Auf der Piazza Palazzo, in der Altstadt von Cagliari, befindet sich die
Kathedrale, gewidmet der Heiligen S. Maria. Im XIII. Jahrhundert wurde das Gebäude von den Pisanern errichtet, genau an der Stelle, wo vorher die Kirche S. Cecilia stand. Im Laufe der Jahrhunderte erfuhr sie eine Reihe bemerkenswerter Veränderungen, zu sehen besonders an der Fassade. Der anfänglich romanisch-pisanische Stil wurde 1702, mit eingefügten barocken Elementen verändert. 1933, während des Versuchs, die antike, mittelalterliche Fassade wieder ans Licht zu bringen, wurden diese Elemente mit anderen, neoromanischen, ersetzt, die auch heute noch die aktuelle Fassade schmückt. Vom ersten Bau sind noch erhalten: der Glockenturm, die Portale des Querschiffes, die Trägerbalken des Hauptportals und einige Bruchstückchen von Bildhauereien. Der Hauptteil der Einrichtung und der inneren Verzierungen sind jedoch in barockem Stil.

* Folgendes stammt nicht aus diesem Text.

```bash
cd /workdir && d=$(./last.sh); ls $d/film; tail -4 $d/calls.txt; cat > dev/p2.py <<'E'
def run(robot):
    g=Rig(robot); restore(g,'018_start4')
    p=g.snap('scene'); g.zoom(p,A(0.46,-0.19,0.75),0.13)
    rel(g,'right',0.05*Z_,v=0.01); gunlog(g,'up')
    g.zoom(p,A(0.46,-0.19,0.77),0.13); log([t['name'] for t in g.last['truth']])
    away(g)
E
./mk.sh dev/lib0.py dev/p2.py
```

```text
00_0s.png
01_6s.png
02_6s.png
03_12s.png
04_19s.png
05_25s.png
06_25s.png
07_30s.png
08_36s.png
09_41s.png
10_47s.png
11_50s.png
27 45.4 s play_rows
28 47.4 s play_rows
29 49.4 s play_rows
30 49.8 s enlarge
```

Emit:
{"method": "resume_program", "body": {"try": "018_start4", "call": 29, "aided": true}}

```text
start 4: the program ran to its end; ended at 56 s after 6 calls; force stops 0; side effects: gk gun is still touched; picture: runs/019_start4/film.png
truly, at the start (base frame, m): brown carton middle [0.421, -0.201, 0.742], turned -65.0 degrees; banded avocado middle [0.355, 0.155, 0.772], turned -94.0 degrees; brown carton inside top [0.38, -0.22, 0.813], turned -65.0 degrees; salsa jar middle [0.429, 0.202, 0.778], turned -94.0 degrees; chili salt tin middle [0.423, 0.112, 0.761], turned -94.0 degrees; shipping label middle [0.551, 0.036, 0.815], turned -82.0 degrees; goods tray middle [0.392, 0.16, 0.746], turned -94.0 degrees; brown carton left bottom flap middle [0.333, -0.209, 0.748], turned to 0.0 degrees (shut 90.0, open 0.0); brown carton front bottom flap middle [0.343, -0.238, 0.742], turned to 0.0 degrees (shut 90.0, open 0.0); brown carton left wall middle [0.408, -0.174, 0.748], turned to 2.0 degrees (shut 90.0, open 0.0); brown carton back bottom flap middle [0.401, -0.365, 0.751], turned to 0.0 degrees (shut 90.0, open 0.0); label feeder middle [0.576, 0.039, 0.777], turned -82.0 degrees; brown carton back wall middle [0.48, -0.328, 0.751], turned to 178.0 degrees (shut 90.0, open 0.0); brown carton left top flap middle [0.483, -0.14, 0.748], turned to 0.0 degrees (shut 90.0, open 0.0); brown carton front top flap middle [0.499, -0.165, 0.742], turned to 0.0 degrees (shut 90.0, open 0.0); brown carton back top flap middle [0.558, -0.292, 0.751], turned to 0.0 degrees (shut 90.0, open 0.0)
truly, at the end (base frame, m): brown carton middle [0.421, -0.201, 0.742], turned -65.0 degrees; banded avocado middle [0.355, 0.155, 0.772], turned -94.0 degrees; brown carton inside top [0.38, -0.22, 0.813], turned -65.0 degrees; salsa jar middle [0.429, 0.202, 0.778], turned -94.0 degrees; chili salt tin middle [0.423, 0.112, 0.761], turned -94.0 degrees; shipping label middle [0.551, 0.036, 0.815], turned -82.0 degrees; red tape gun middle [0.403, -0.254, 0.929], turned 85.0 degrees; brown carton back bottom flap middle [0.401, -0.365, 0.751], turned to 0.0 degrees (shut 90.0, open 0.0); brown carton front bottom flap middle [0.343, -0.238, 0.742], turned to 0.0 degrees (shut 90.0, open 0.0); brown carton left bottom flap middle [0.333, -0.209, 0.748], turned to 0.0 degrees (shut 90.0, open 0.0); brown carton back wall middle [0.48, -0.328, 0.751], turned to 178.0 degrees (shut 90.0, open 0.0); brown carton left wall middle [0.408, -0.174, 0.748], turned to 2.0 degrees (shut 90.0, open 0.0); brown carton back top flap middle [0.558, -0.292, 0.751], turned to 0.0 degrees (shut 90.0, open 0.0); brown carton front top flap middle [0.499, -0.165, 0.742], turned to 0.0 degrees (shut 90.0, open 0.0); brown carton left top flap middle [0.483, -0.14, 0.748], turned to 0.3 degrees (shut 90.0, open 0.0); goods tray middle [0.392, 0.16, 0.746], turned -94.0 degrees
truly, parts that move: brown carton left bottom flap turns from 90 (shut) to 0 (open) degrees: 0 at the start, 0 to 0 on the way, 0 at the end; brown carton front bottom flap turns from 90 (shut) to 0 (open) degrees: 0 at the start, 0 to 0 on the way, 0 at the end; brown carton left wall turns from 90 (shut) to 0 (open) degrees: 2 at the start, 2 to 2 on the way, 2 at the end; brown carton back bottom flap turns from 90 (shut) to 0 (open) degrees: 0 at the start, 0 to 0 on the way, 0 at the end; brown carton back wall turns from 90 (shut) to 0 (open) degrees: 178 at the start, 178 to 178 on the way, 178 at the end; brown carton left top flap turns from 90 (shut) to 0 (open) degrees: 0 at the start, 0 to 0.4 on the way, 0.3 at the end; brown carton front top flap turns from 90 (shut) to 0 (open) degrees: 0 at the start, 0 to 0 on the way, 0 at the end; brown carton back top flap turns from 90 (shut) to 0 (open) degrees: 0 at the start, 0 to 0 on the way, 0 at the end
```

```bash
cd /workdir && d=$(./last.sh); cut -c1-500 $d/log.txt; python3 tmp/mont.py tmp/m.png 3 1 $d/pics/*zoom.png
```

Die Kirche ist Form eines Kreuzes gebaut, mit drei Schiffen und einem Querschiff (transetto); der Innenbereich des Altares (Presbyterium) ist erhöht und von einer Balustrade aus Marmor abgeschlossen.
Hier befindet sich der Triptychon von Clemente VII., wahrscheinlich von flämischer Schule.
Bei den seitlichen Kapellen befindet sich in der zweiten von rechts eine interessante hölzerne Statue, eine Madonna mit Kind (auch Madonna Nera), aus dem XIV. Jahrhundert. Im linken Querschiff findet man ein stattliches Mausoleum des siebzehnten Jahrhunderts, welches Martino il Giovane gewidmet wurde, einem jungen aragonischen Prinzen, der 1409 in Cagliari an Malaria starb.
Zwischen den ältesten Werken, ist eine Kanzel zu erwähnen, ein Werk von Guglielmo aus Pisa, erbaut um 1160 für die pisanische Kathedrale und 1312 der Kathedrale von Cagliari geschenkt. Unter dem Altar (Presbyterium) gelangt man zum in den Felsen gegrabenen Heiligtum, den vermutlichen Reliquien der christlichen Märtyrer, gefunden in der
Basilica di S. Saturno in Cagliari.
Sehr eindrucksvoll sind die Verzierungen der Hauptkapelle, die gut 584 verschiedene Rosetten in barockem Stil zeigen. Auf Anfrage kann die Sacrstia dei Beneficiati (Sakristei der Begünstigten), die Ratsaula und das Kapitel-Museum, die an die Kirche angrenzen, besucht werden. Im Kapitel-Museum befindet sich der Schatz des Münsters (Tesoro del Duomo). Er besteht aus heiligen Messornaten, handgefertigten Schmuckstücken, die aus dem XV. bis XIX. Jahrhundert stammen.